Friday, September 22, 2017

My Absolute Darling by Gabriel Tallent

If you read much about hot new books, you've probably seen references to Gabriel Tallent's "My Absolute Darling." This debut novel has been on my radar screen since this year's Book Expo, when it was one of six books featured in the Editor Buzz panel. It's well-deserving of the attention.

Tallent sets the scene in the opening paragraphs. "The old house hunkers on its hill, all peeling white paint, bay windows, and spindled wooden railing overgrown with climbing roses and poison oak...The gravel drive is littered with spent casings caked in verdigris...In the living room, one window is boarded over, sheet metal and half-inch plywood bolted to the frame and covered in rifle targets. The bullet clustering is so tight it looks like someone put a ten gauge right up to them and blew the centers out; the slugs glint in their ragged pits like water at the bottom of wells."

Clearly, this is not a typical home, much less an appropriate place for a widower to be raising his teen-age daughter. But Martin Alveston and his daughter Turtle are not a typical family, and their relationship is not appropriate in any way. Turtle is the center of Martin's world, and he does everything in his power to ensure that he is the center of hers. He abuses her physically, sexually and psychologically. These scenes are graphic and difficult to read, but a crucial part of Turtle's story.

As time passes, Turtle is torn between her desire to break away from Martin and her love for him. She walks out of the house one morning and keeps walking. The wildness of Mendocino, where the book is set, is an environment in which Turtle is wholly comfortable. She contemplates whether she will return to her home as she walks. And then she stumbles upon Jacob and Brett, two local boys hopelessly lost on an outward bound type experience and as unequipped to handle the hardship as Turtle is capable of doing so.

"The boys talk in a way that is alarming and exciting to her--fantastical, gently celebratory, silly...She feels brilliantly included within that province of things she wants, lit up from within by possibility. ...A new world is opening up for her. She thinks, these boys will be there when I go to high school. She thinks, and what would that be like--to have friends there, to have friends like this?"

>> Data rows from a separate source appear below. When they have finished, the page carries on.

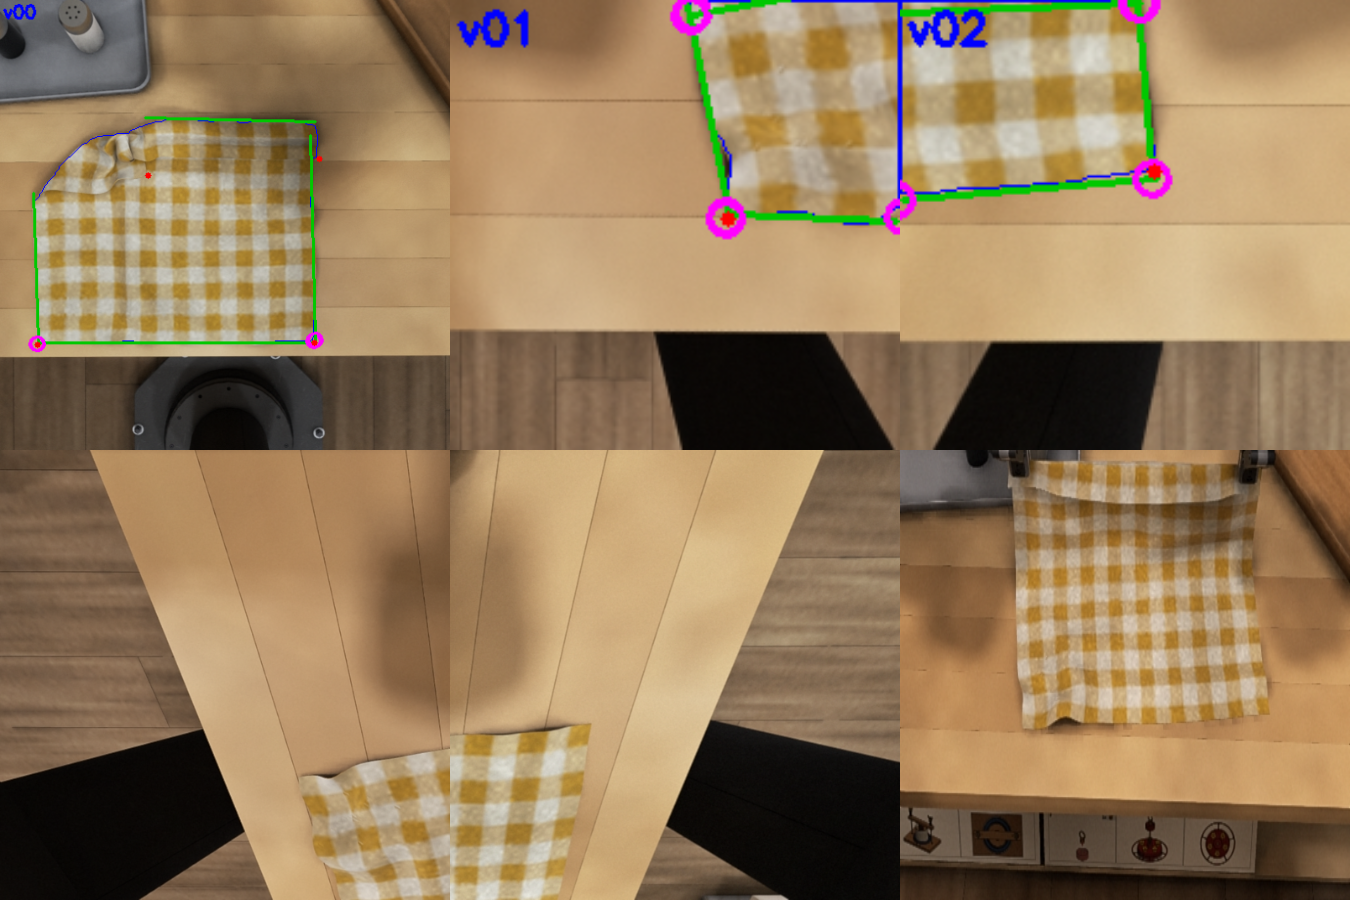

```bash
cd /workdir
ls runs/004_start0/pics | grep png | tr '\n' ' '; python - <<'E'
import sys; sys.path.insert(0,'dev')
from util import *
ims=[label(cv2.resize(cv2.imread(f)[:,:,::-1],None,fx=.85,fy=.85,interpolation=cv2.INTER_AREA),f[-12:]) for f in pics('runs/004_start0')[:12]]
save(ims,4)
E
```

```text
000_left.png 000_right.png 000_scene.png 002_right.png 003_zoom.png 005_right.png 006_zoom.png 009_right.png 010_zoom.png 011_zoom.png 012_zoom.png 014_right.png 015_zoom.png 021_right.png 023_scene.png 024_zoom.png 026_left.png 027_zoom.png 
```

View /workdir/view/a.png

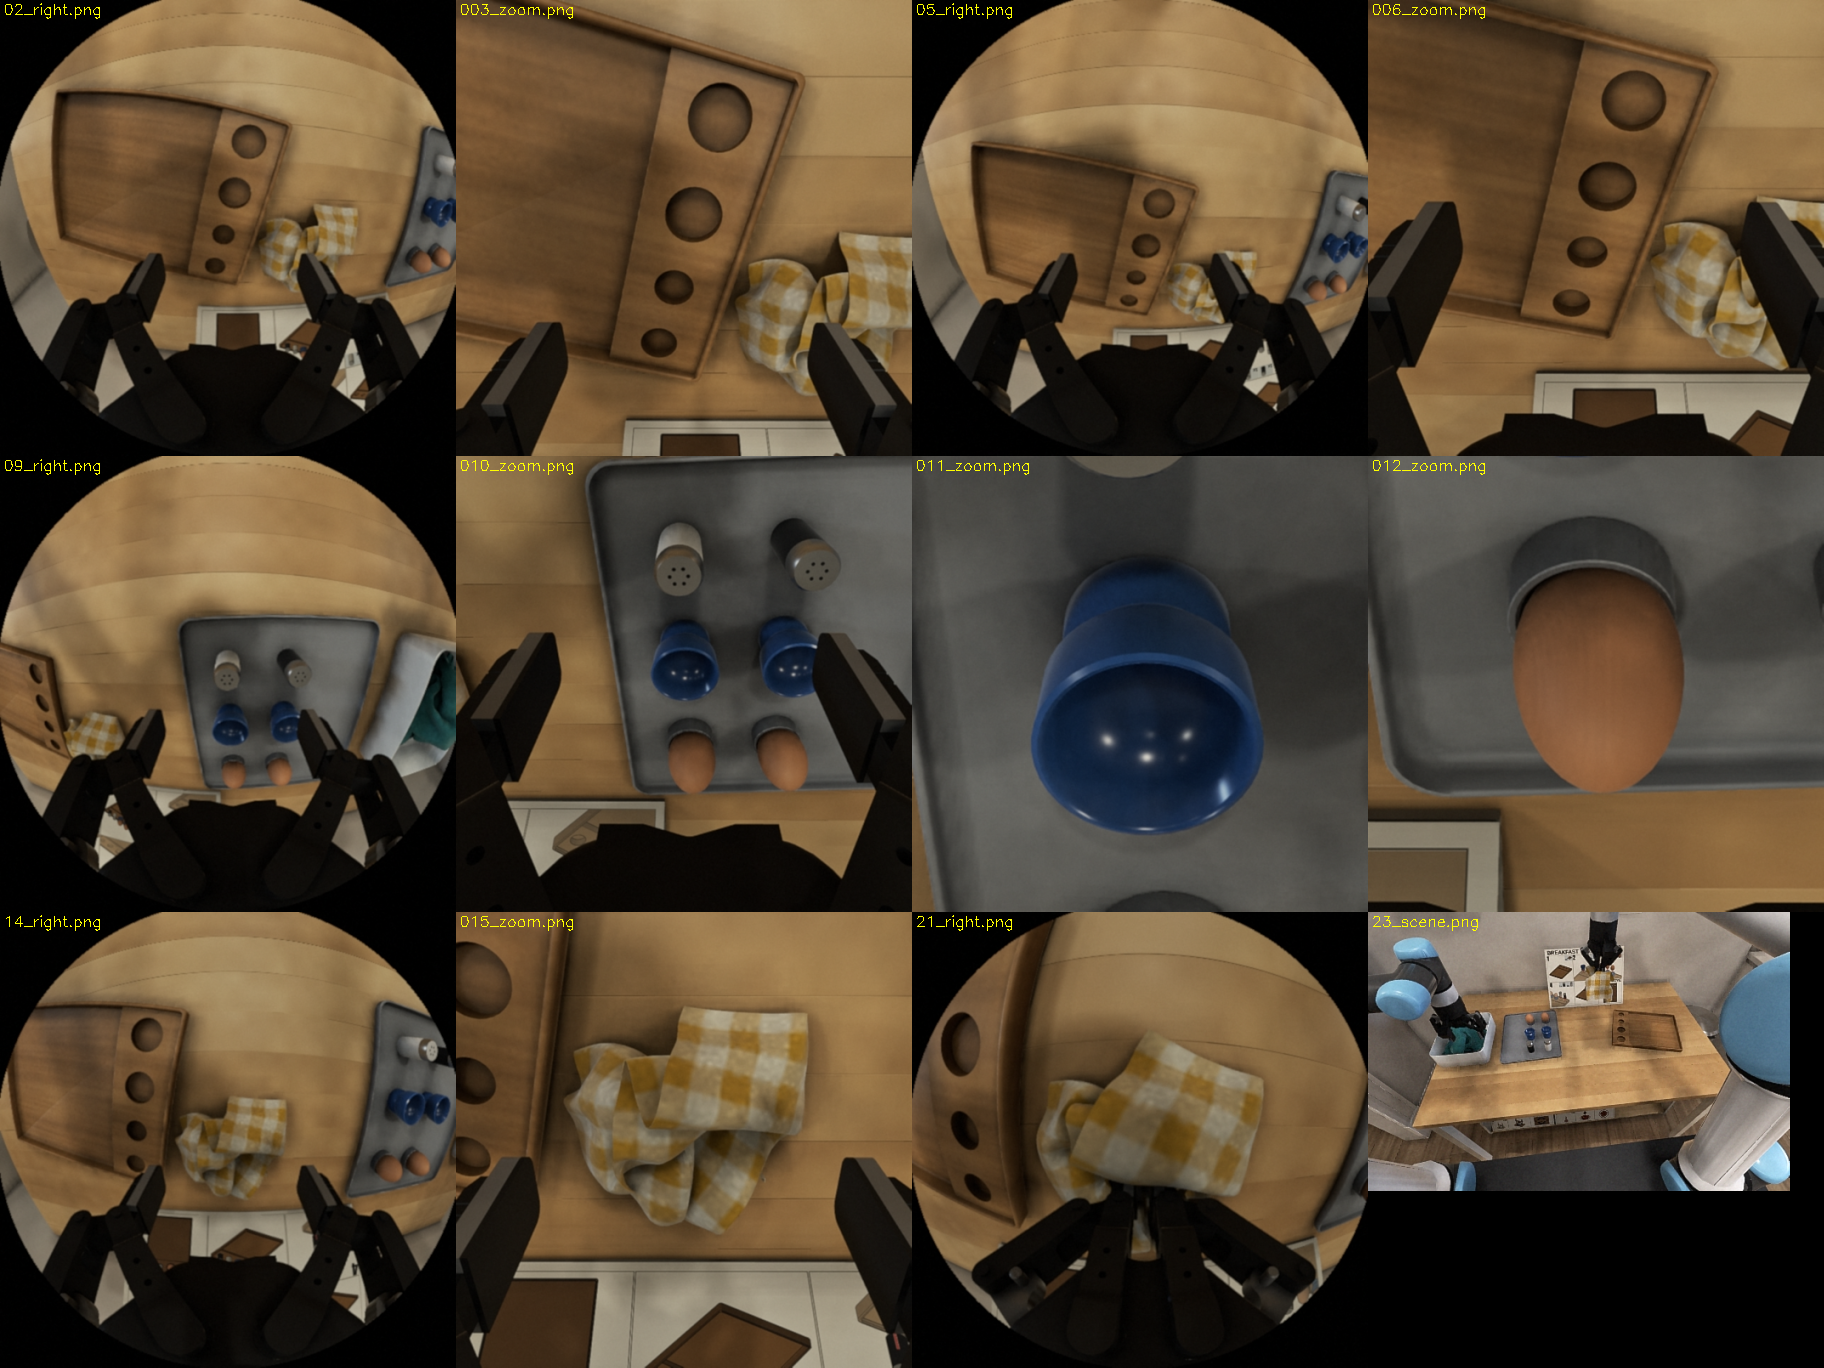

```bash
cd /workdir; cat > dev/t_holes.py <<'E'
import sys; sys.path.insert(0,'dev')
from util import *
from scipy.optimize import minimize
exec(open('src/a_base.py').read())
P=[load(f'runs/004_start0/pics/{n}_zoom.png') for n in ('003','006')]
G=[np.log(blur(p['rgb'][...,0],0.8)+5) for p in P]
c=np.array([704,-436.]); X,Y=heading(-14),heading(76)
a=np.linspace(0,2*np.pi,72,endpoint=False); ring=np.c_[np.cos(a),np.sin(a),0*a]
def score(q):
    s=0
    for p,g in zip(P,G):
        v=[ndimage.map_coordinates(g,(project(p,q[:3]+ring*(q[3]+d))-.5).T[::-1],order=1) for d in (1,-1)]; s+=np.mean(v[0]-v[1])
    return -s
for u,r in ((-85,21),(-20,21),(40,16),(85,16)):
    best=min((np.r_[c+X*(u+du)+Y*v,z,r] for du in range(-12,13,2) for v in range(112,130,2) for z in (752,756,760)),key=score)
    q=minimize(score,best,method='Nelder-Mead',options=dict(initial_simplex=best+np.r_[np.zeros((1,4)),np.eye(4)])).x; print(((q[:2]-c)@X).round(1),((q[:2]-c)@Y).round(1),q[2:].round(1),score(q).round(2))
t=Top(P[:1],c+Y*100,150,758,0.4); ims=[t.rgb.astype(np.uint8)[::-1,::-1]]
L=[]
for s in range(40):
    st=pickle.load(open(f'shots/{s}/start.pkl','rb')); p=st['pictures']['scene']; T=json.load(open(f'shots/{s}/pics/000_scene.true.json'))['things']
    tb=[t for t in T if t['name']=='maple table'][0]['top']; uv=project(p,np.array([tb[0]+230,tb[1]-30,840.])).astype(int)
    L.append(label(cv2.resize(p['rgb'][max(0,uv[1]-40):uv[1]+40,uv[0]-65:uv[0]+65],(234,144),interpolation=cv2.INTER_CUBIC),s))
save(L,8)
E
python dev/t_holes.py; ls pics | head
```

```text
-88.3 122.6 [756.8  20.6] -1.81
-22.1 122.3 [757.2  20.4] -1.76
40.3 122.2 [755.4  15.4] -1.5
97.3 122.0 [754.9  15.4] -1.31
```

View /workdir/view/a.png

Turtle's introduction to Jacob and Brett is a turning point as she begins to truly envision a different life for herself. But Martin is not going to let her go easily. In a particularly terrifying scene, Martin burns a souvenir Turtle has kept from her time with the boys. He uses a poker to push around the remains.

"'You are mine,' he says [to Turtle], and swings the fire poker around and strikes her on the arm and she pitches onto her stomach in the mud, her left arm numb, her shoulder broken-feeling, and she tries to rise, gets one hand under herself and heaves up and he plants his boot on the small of her back and drives her to the ground. He raises the poker into the air and she thinks, get away, get away, Turtle, for your life get away, but she is pinned in place by his boot and she thinks, you have to -- you have to, but she cannot move, and he brings the fire poker down onto the back of her thighs, and she bucks, spasms..... 'Mine,' he says."

Author Gabriel Tallent
"My Absolute Darling" is not a book in which the issues are tied up neatly at the end and everyone lives happily ever after. How could it be? But it's powerful and well-crafted and feels honest in a way that's hard to explain. If you can bear the brutality, read it. It's a book you will remember long after you've finished the last page.